Semua anak banat kompak jawab menggunakan make up–momen terakhir, ustadzah…

Setelah disepakati menggunakan make up, maka opsi yang biasa diambil adalah menyewa tukang rias dari luar. Namun, ustadzah2 berpikir; jika mendatangkan jasa rias profesional, tentu saja biayanya lumayan besar. Apalagi barusan iuran untuk wisuda–dan persiapan melanjutkan ke sekolah baru.
Ustadzah-ustadzah berpikir bagaimana menghemat pengeluaran yang satu ini. Diperoleh ide untuk mandiri ber-make up.

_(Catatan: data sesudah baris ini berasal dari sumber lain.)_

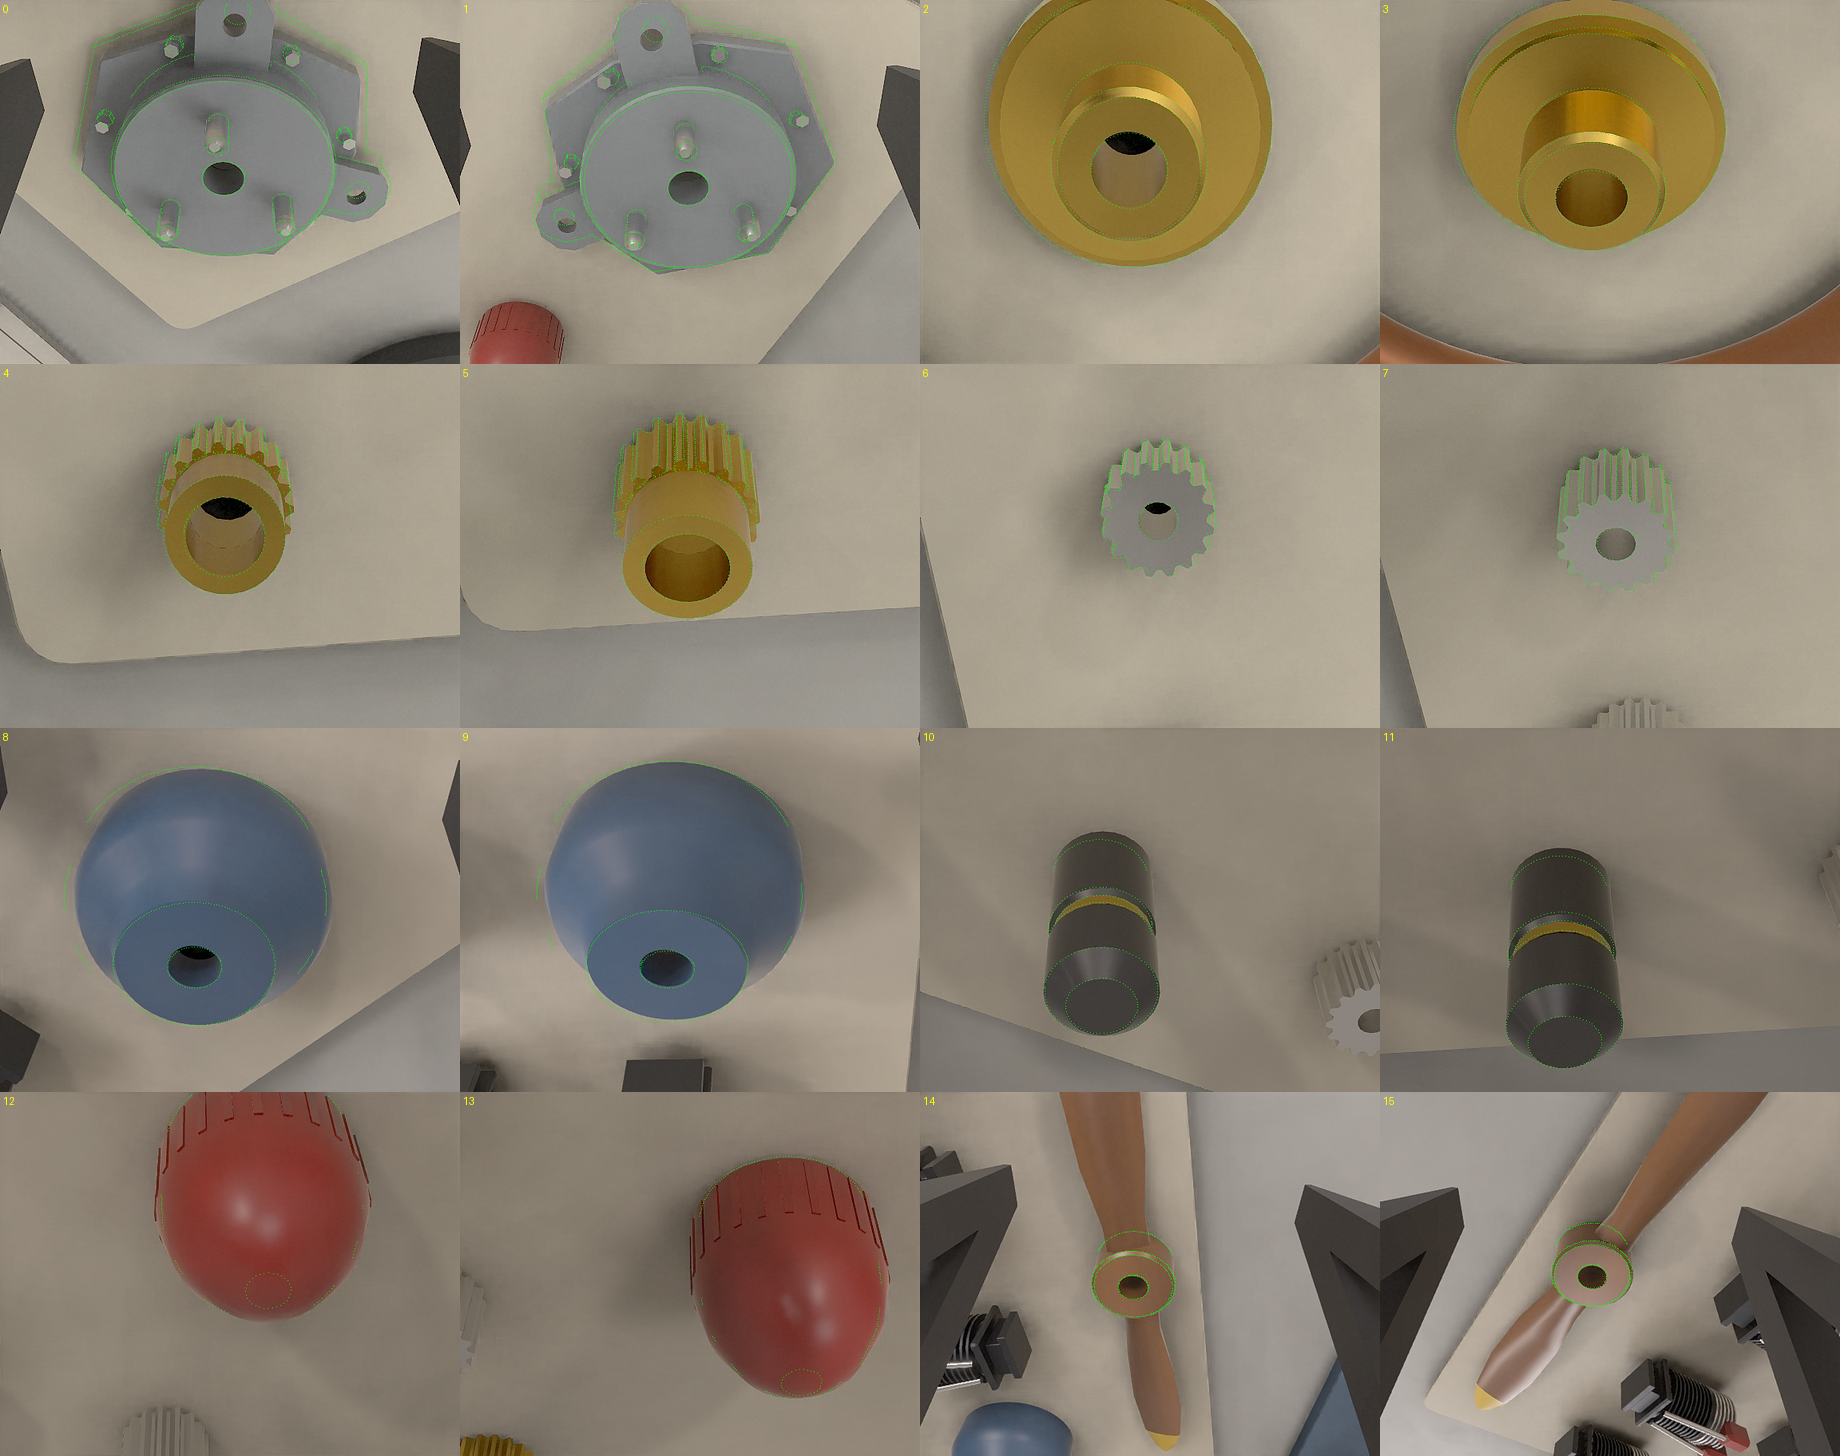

Caranya; anak-anak iuran untuk beli aneka kebutuhan rias; ada tokonya di Babat. Beserta kelengkapannya. Lengkap.
Lalu,
Selama beberapa hari pra wisuda mereka dibimbing oleh salah satu ustadzah yang punya dasar kemampuan make up. Latihan lah mereka ber make up sendiri. Mulai foundation sampai action. 😃
Daaaaan…
Pada hari H-nya, mereka berhasil tampil cantik. Pantes, dan tidak menor. Namun, masih terkesan seolah make up dari tukang rias profesional.
Iurannya berapa?
ONLY 80.000/anak.
Itu pun alat make up dan bedak masih lebih, bisa disimpan untuk inventaris yang bisa digunakan untuk adik-adik kelasnya.
Sebentar lagi Agustusan, butuh rias-rias mandiri lagi.